Толстяк не ответил. Только добродушная улыбка приподняла налитые щеки, призакрыла умные глаза.

Азбеков, вездесущий и липкий, покровительственно зашептал мне на ухо:

— Вы знаете, кто это?

— Никакого понятия.

— Это тот, кто написал «Бурю». Муратов. Т-а-л-ант!

Мне стало жаль Муратова. Что это за гадость, что талант должен получить свой первый диплом от такого паразита мысли.

— И ведь никому не дает «Бурю». Только пятерым читал, — Азбеков быстро перечислил имена писателей, более далеких от общей шумихи. — Меня уже Путилин посылал за интервью. Ни-че-го!

Он сделал коротенькими пальцами что-то похожее на привычный жест одного из самых популярных, политических ораторов. И вдруг стремительно бросился к еще молодой, но уже накрашенной, женщине с обнаженной, короткой шеей и заискивающей улыбкой. Бедная! Стоит ли быть женой богатого банкира, выписывать платья от Faquin и так улыбаться.

Рядом со мной сел Балинский. Я люблю его песни, такие же замкнутые и красивые, как и его лицо.

— Этот газетный шут говорил тебе о «Буре?» Замечательная вещь. Так просто и так стремительно.

— Откуда он взялся, этот Муратов?

— Откуда-то оттуда, из России, — Балинский взмахнул узкой, белой рукой, точно открыл окно на даль полей и холмов, и печальных деревень, и осиротевших дворянских гнезд. — Сидел где-то у себя в усадьбе, чуть не земским начальником был. А это в нем копилось… Тихо… тихо… Как зимой соки в яблоне…

Печальная, усталая складка затенила углы его губ. Он помолчал и опять заговорил:

— Ты чувствуешь, Катанов, как город пьет нашу душу? Тебе не страшно? — Он пытливо посмотрел на меня и торопливо прибавил: — Извини. Тебя это не касается. В тебе так много движения. Ты можешь преодолеть.

Неприятный холод прошел во мне. Точно кто-то поднес серое, тусклое зеркало, и я увидал в нем себя, вылинявшего и жалкого, уже стариком. Да ведь это не я! Я буду таким через 20 лет. Стоит об этом думать.

— Брось, Андрей. Это скверная мода, жаловаться на город. Я его люблю. Люблю шум улицы и свет фонарей, и змеиные извивы толпы, и даже ее доступность…

Он улыбнулся.
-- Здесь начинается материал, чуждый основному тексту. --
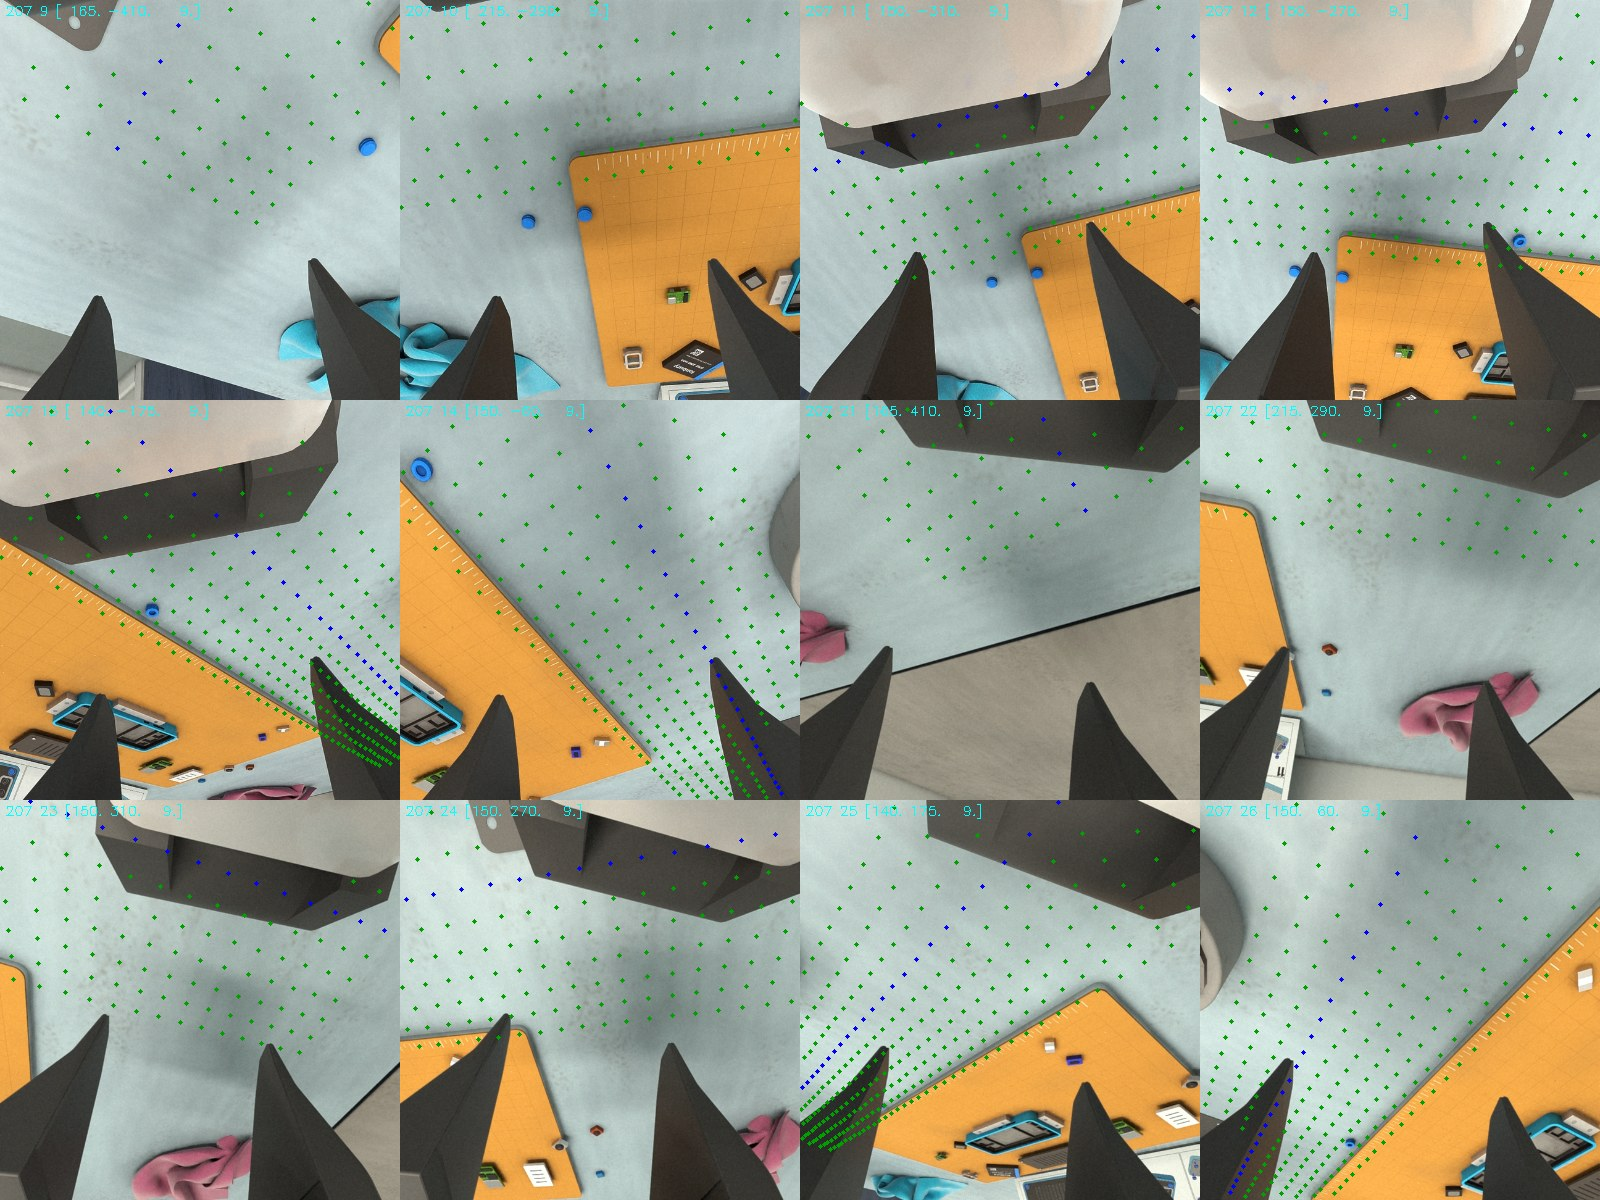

У него ухо тонкое. Его не надуешь. Он понял, что я не ему, себе возражаю.


Через полчаса я входил в подъезд Бетси. Мне захотелось сейчас, сию минуту увидать ее. Она такая светлая, а когда смеется, углы рта не опускаются, а подымаются, как у маленького ребенка.

— Борис! Ты с ума сошел? Двенадцатый час!

Она хотела укоризненно посмотреть на меня, но в милых зеленоватых глазах сияла такая несомненная радость. Мне даже показалось, что на краю век блестит влага.

Я усадил Бетси в кресло, а сам опустился на ковер и положил голову на ее колени.

— Не сердись… Так было необходимо видеть тебя, именно тебя. Я только минутку. Посмотрю, погреюсь и уйду. Только душу расправить…

От ее платья, от ее рук шел знакомый запах горького миндаля. Я закрыл глаза и увидал тесное швейцарское ущелье, однообразный рисунок елей, голубую глыбу далекого ледника и деревянные балкончики тихого отеля. Верно и Бетси увидала все это. Она наклонилась ко мне, отрывисто и нежно несколько раз коснулась губами моего лба и голосом, в котором дрожали и слезы, и страсть, прошептала:

— Там, в горах, мы решили, что только неделя наша, а потом не надо искать друг друга. Но я не могу, я не могу…

Я поднял голову. Ко мне склонялось лицо, искаженное тоской и любовью. Что-то в изломе русых бровей, в свете расширившихся глаз трогало и пленяло меня. Она продолжала:

— Сколько раз я принималась писать тебе. И рвала… Ты не думай. Муж, честность, моя детка… Нет, все это меня не могло бы удержать. Я просто… Я просто не верила, что ты любишь меня.

Она положила руки на мои плечи и смотрела потемневшими, строгими глазами прямо в мои глаза. Как меняются лица женщин. Когда я встретил ее на узкой горной тропинке, я видел хорошенькую, белокурую, светскую куколку, которая вела за руку другую, маленькую куколку, до смешного похожую на мать, тоже веселую и уже воспитанную. А теперь передо мной трагическая маска. Как старит пафос лица белокурых женщин. Но эта новая Бетси сильнее и красивее.

Когда я уходил, она схватила мою руку, прижалась к ней губами и, глядя на меня усталыми, сияющими глазами, в глубине которых все-таки осталось облако печали, сказала:

— Ты не должен презирать меня. Кроме тебя, я никогда никого не любила.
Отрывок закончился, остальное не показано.